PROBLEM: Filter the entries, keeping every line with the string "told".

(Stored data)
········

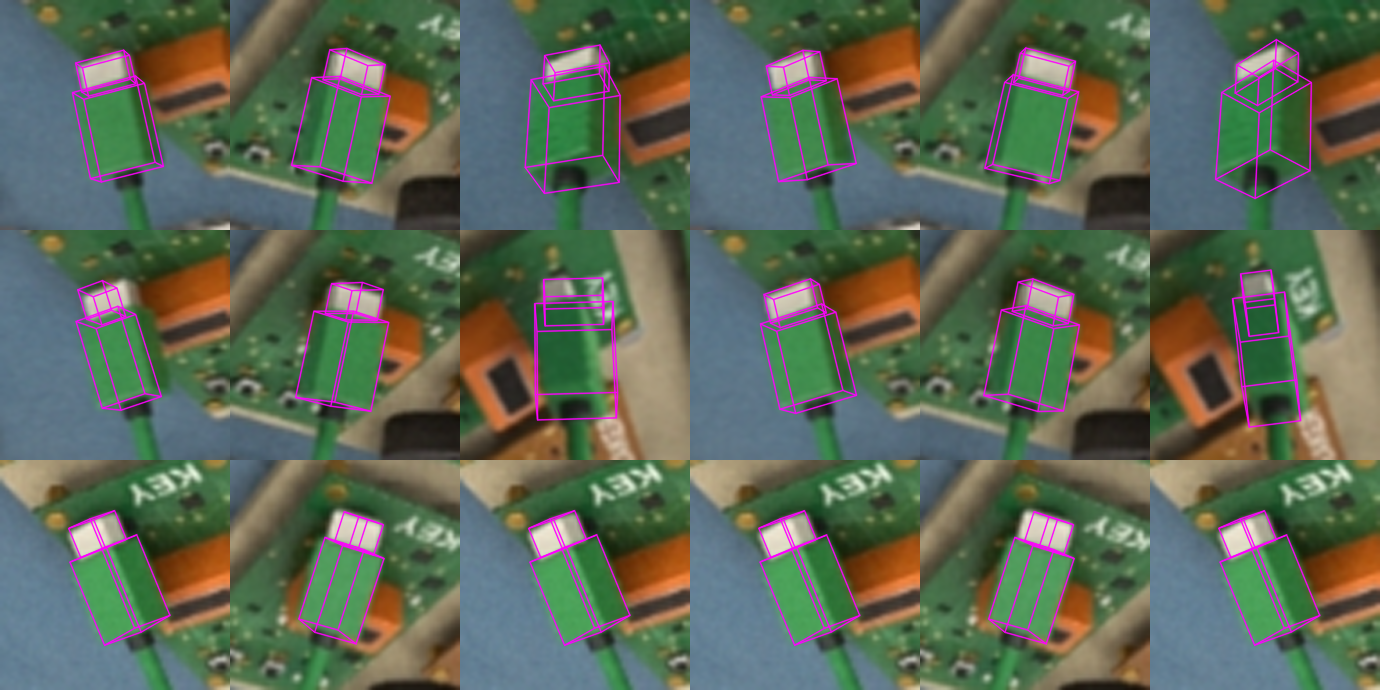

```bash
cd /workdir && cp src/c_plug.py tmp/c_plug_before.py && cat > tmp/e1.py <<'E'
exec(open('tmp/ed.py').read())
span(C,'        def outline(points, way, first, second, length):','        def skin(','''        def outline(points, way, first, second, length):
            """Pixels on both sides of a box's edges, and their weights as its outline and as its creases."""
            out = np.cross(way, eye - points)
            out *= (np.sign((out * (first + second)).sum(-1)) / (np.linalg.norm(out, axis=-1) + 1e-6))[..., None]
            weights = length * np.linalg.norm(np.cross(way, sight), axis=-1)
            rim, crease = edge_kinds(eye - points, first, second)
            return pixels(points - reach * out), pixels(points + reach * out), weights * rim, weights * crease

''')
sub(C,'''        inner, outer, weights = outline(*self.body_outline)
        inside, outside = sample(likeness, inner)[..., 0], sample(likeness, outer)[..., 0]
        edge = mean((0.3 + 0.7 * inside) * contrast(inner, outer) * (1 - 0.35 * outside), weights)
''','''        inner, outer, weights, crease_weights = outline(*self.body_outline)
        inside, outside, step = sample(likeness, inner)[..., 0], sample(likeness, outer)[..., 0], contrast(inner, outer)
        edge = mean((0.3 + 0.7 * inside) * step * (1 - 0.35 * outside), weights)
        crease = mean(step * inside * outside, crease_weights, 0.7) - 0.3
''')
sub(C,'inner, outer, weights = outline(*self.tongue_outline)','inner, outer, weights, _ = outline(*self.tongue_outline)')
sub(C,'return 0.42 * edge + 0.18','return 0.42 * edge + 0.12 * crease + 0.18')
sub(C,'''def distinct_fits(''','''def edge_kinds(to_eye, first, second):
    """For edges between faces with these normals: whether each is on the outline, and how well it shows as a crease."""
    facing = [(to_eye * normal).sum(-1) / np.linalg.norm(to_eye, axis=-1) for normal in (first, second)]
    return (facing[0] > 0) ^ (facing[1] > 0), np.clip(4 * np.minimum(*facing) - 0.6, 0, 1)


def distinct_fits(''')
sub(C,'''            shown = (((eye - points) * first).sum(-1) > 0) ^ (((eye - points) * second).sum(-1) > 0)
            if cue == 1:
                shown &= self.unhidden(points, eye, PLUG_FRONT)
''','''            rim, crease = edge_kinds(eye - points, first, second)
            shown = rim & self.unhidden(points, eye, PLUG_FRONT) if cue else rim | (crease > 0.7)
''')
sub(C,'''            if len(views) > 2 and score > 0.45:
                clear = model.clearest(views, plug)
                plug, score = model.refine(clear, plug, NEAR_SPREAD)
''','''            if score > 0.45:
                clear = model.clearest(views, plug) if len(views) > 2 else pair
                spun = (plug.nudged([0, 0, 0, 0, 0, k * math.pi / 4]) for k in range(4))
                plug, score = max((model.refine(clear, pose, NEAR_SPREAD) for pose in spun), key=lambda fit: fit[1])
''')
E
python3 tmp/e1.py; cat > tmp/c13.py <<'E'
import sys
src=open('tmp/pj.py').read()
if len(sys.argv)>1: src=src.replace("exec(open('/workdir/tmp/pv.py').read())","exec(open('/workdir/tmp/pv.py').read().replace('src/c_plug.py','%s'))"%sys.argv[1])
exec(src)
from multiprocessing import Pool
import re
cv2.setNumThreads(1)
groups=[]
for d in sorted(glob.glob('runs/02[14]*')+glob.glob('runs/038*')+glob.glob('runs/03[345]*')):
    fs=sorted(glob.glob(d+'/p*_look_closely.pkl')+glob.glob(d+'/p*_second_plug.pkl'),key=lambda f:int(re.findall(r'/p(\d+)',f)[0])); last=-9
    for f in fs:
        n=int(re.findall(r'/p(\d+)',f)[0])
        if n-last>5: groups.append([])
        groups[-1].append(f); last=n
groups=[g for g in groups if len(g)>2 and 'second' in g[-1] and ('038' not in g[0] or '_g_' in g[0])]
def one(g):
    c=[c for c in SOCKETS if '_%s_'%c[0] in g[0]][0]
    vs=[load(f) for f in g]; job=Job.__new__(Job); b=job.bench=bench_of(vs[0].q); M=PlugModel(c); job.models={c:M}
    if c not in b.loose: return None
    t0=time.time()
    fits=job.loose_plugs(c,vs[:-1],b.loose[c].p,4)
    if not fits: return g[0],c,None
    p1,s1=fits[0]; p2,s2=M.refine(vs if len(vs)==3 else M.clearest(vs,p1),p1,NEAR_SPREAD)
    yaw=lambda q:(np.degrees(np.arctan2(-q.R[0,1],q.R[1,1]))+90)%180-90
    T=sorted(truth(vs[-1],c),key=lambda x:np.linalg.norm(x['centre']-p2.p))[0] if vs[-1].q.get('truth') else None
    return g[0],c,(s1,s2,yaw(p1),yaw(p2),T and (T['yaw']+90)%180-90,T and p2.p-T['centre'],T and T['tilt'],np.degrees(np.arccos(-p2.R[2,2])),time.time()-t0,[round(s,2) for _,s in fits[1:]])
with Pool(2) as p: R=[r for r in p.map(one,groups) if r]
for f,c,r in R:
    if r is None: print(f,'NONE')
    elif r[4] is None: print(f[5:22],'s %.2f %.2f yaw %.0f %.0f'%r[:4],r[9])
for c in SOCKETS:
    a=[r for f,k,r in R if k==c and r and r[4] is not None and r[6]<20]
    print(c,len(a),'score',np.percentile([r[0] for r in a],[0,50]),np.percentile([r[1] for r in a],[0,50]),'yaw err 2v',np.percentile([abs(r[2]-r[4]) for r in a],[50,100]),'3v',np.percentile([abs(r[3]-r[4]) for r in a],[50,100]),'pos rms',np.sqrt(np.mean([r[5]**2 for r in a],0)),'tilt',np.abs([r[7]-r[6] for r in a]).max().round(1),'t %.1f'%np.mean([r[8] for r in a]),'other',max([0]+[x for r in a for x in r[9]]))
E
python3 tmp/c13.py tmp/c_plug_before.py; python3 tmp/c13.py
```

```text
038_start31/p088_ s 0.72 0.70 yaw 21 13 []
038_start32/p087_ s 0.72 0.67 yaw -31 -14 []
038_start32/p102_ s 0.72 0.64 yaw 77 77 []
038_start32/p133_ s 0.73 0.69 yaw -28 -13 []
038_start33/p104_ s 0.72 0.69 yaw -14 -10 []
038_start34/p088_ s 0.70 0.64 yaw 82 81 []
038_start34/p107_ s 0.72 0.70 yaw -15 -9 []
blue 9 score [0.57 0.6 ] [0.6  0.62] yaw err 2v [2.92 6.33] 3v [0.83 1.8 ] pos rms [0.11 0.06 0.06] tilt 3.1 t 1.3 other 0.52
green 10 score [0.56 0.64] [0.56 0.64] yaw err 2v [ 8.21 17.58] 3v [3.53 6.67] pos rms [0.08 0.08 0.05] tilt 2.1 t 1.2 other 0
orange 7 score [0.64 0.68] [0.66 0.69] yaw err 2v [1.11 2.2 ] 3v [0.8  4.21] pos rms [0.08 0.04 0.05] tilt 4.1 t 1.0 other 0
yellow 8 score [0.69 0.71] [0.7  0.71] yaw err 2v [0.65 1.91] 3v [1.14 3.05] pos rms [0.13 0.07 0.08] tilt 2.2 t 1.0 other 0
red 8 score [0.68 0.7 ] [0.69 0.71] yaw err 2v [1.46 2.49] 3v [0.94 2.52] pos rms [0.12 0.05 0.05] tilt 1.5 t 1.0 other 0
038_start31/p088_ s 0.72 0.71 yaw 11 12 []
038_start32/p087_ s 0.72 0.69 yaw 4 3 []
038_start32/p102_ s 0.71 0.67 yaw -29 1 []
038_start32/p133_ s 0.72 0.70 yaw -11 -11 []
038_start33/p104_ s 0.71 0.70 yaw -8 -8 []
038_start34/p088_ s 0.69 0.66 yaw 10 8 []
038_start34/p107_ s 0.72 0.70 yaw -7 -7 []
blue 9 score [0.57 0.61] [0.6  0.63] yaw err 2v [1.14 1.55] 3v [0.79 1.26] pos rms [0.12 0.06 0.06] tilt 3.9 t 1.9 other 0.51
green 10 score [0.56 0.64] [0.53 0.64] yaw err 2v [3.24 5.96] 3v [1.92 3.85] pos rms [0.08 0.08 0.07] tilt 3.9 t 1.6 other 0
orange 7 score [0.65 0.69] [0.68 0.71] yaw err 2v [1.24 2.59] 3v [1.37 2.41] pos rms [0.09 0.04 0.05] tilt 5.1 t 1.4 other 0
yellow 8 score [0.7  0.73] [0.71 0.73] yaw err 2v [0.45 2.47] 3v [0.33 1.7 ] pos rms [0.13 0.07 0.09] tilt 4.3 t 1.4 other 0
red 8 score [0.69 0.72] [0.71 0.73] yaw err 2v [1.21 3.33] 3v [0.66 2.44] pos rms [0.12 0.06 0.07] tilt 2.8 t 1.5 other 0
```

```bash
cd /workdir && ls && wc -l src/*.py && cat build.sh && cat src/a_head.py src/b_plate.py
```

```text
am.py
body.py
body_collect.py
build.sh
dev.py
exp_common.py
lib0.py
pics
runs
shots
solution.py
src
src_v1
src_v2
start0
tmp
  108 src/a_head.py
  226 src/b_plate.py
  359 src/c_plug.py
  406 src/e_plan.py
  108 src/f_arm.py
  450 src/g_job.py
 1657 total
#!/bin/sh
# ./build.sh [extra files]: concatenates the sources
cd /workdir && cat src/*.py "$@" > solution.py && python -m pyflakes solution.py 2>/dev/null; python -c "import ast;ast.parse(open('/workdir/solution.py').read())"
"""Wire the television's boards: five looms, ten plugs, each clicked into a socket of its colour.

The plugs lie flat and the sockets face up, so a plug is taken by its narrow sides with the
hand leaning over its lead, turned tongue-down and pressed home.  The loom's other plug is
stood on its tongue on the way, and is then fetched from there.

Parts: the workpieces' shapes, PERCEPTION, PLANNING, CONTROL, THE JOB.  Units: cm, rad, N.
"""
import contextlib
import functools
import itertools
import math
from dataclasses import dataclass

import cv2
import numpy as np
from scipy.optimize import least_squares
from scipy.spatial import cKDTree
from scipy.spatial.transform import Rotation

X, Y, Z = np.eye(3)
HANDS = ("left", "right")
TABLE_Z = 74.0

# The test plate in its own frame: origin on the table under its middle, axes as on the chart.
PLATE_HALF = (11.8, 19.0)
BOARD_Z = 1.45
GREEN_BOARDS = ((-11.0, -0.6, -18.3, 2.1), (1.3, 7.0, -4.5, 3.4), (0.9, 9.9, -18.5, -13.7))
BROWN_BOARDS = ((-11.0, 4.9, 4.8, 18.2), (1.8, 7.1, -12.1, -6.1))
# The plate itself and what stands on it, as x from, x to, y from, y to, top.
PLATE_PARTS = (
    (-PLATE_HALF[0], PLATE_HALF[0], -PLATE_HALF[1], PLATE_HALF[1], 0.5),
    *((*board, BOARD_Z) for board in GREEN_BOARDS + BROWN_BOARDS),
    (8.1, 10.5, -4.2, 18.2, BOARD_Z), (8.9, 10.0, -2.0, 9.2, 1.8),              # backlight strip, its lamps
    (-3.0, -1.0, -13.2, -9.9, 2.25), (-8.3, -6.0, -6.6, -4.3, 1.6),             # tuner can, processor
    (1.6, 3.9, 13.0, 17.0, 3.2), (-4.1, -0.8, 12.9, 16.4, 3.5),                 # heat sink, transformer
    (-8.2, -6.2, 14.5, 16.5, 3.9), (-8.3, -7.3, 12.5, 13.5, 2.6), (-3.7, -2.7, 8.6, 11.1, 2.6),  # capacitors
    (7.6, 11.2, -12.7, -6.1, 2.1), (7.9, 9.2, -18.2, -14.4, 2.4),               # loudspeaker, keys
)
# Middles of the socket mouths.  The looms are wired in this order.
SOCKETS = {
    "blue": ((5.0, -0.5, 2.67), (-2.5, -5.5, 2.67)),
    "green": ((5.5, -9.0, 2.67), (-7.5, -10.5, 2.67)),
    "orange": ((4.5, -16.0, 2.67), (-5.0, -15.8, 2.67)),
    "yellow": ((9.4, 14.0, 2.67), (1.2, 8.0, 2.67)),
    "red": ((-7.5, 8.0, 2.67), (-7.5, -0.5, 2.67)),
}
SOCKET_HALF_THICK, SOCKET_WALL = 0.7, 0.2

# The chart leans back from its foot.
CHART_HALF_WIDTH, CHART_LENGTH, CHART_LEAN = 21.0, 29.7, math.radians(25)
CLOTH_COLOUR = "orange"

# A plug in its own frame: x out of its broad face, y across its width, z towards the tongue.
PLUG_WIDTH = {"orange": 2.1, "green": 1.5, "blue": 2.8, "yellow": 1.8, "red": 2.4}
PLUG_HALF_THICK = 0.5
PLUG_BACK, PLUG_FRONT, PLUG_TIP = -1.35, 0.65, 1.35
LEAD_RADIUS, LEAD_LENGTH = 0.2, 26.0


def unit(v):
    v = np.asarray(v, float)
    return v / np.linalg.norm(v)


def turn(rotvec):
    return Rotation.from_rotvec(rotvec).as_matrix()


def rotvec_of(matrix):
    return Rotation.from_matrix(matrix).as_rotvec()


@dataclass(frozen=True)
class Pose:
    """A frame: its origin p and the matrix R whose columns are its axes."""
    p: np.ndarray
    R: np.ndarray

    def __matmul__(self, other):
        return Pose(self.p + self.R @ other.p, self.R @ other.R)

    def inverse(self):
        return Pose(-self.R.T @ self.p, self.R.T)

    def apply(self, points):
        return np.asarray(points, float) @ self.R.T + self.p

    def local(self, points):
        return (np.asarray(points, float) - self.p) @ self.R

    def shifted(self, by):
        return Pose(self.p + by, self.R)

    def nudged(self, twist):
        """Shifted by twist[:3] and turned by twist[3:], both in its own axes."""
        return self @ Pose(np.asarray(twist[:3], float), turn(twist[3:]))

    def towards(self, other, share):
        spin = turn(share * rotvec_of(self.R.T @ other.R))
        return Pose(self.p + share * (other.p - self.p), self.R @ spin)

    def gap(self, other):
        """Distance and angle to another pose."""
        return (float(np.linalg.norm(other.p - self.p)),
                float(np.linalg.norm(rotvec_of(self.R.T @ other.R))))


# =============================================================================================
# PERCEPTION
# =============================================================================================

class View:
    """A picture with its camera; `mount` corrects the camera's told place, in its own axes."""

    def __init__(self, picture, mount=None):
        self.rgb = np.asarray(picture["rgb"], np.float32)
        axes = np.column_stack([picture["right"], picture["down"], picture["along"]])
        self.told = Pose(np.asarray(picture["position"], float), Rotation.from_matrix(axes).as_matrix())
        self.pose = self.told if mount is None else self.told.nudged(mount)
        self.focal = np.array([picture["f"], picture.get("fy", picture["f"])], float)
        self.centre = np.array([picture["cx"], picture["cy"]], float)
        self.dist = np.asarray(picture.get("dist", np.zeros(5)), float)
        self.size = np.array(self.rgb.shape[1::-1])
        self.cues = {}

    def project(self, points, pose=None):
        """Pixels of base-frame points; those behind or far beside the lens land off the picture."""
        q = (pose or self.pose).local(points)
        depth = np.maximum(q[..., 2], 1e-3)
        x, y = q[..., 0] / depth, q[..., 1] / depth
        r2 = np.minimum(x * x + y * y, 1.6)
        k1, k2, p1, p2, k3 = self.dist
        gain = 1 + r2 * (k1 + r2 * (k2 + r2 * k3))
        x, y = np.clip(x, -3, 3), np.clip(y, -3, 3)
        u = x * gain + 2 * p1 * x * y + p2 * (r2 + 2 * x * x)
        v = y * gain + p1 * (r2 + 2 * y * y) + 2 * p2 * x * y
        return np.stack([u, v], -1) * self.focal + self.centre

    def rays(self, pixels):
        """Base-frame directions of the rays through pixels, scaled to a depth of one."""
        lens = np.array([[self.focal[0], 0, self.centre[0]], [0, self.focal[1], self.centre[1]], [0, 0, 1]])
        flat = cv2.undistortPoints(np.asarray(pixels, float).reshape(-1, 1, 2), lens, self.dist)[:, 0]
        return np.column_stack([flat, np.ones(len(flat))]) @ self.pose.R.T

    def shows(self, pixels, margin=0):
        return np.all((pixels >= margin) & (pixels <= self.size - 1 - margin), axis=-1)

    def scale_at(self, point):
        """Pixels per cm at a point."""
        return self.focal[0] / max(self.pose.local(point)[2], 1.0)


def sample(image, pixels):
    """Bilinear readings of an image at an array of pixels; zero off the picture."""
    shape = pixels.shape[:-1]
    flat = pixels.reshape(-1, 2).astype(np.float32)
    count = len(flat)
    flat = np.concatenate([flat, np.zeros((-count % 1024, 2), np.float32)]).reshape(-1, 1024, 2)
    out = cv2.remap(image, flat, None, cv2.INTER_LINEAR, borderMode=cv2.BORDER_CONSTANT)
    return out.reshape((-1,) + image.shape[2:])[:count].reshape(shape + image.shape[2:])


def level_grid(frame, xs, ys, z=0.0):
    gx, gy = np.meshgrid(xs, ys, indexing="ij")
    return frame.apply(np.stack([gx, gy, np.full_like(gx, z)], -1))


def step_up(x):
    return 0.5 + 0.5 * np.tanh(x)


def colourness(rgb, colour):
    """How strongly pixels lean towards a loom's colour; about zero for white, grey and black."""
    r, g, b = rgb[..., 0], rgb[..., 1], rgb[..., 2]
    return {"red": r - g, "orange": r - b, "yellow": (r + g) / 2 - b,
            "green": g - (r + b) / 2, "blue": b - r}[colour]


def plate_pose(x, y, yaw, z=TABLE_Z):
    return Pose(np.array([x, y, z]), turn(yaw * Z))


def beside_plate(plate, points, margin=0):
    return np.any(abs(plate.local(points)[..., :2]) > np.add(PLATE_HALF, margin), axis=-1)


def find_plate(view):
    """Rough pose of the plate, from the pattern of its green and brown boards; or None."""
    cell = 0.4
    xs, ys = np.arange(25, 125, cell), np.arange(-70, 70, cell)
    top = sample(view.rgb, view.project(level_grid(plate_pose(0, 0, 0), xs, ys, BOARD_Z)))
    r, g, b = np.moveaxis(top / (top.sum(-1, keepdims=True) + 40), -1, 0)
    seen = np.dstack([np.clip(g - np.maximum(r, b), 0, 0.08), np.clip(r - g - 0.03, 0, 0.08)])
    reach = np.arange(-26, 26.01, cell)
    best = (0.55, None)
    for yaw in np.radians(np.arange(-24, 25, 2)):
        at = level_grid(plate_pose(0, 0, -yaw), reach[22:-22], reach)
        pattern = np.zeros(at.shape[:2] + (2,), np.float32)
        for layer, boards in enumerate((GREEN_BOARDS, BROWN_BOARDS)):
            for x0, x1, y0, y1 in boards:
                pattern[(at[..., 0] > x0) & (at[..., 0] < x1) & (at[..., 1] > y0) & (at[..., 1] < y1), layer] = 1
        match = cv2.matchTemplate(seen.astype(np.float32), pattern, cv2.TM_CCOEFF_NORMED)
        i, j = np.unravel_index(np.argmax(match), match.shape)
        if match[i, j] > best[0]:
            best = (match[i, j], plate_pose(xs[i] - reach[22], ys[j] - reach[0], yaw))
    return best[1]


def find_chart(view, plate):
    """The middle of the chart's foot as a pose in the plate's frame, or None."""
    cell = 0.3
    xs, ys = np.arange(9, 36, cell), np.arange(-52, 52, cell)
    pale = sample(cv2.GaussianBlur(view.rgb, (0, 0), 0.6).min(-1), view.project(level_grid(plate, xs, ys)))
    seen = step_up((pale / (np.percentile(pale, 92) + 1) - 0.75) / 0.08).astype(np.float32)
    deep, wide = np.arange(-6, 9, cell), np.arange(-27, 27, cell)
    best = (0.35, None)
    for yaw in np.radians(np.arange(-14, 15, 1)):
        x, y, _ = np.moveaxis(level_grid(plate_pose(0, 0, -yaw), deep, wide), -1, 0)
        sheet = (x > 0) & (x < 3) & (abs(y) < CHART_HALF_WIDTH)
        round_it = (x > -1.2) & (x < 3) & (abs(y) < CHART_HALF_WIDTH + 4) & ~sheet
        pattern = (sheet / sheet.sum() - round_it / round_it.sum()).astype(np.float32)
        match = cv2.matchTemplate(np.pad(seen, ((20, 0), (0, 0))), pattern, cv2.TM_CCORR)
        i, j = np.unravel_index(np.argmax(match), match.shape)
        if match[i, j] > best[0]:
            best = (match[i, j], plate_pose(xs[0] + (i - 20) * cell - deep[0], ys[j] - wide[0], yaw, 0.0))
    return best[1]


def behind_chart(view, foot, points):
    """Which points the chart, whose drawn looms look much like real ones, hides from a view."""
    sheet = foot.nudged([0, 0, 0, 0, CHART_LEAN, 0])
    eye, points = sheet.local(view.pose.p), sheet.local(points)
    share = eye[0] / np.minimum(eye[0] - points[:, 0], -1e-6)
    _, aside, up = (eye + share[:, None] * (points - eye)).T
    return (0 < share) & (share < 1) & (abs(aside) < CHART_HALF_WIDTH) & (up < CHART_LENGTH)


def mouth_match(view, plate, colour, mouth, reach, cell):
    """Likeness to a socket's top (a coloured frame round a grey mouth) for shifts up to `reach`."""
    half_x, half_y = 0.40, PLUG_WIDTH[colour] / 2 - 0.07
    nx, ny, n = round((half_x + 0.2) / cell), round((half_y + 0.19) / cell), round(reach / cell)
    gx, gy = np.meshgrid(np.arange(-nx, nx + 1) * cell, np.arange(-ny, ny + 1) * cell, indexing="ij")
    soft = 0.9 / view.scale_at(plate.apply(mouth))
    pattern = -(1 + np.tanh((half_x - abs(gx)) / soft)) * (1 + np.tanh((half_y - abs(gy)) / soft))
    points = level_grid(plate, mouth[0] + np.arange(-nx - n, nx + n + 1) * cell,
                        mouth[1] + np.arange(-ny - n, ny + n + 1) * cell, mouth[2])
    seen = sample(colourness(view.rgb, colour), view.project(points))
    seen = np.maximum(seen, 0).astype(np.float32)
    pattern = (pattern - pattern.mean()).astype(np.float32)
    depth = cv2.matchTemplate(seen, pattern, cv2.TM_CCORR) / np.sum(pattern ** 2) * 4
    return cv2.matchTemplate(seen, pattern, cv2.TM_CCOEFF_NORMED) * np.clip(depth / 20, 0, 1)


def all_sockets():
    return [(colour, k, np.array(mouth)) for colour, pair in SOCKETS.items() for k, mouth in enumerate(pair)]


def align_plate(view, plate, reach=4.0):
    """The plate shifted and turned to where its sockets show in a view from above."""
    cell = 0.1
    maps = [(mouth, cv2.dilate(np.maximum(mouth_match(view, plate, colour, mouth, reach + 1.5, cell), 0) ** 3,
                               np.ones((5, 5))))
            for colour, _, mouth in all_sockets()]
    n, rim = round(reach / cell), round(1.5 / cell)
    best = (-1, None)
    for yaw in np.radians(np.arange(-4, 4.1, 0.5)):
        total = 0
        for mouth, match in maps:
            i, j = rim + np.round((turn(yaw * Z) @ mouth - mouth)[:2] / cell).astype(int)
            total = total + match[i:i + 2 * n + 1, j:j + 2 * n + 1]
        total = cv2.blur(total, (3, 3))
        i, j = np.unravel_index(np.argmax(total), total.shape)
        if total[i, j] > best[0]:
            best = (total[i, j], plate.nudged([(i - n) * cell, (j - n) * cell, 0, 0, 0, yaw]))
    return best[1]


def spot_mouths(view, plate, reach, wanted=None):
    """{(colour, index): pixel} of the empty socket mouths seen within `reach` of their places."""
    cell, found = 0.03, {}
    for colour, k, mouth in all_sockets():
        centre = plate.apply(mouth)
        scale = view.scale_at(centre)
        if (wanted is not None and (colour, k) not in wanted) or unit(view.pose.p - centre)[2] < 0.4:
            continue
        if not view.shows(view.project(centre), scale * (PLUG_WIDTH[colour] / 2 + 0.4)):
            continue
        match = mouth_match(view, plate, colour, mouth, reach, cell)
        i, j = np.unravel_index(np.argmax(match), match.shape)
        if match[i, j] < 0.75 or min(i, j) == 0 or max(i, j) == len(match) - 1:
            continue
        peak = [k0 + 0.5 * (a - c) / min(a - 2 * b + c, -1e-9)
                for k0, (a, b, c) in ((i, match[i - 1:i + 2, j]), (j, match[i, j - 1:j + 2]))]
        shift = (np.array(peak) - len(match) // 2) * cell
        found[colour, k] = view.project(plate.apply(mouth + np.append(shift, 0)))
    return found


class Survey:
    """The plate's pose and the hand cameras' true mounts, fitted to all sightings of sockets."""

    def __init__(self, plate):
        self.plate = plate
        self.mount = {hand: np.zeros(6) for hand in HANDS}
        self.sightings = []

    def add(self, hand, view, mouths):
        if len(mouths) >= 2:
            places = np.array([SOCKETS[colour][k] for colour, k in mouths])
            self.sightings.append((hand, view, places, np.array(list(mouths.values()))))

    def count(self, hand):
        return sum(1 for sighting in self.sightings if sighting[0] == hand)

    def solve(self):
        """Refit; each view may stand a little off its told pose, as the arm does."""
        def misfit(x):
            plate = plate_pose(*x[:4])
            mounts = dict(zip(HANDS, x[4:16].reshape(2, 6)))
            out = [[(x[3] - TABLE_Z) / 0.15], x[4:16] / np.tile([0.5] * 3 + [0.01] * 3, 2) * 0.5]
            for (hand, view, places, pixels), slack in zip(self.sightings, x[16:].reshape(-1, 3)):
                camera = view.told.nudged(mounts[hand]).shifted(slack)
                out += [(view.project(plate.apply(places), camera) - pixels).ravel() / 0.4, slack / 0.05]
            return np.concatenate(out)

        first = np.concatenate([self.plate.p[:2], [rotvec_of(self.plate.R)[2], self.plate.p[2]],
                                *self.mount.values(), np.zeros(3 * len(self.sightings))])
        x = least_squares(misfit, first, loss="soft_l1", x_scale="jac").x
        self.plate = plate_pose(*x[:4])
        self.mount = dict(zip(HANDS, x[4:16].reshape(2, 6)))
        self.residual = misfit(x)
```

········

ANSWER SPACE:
    """A picture with its camera; `mount` corrects the camera's told place, in its own axes."""
        self.told = Pose(np.asarray(picture["position"], float), Rotation.from_matrix(axes).as_matrix())
        self.pose = self.told if mount is None else self.told.nudged(mount)
        """Refit; each view may stand a little off its told pose, as the arm does."""
                camera = view.told.nudged(mounts[hand]).shifted(slack)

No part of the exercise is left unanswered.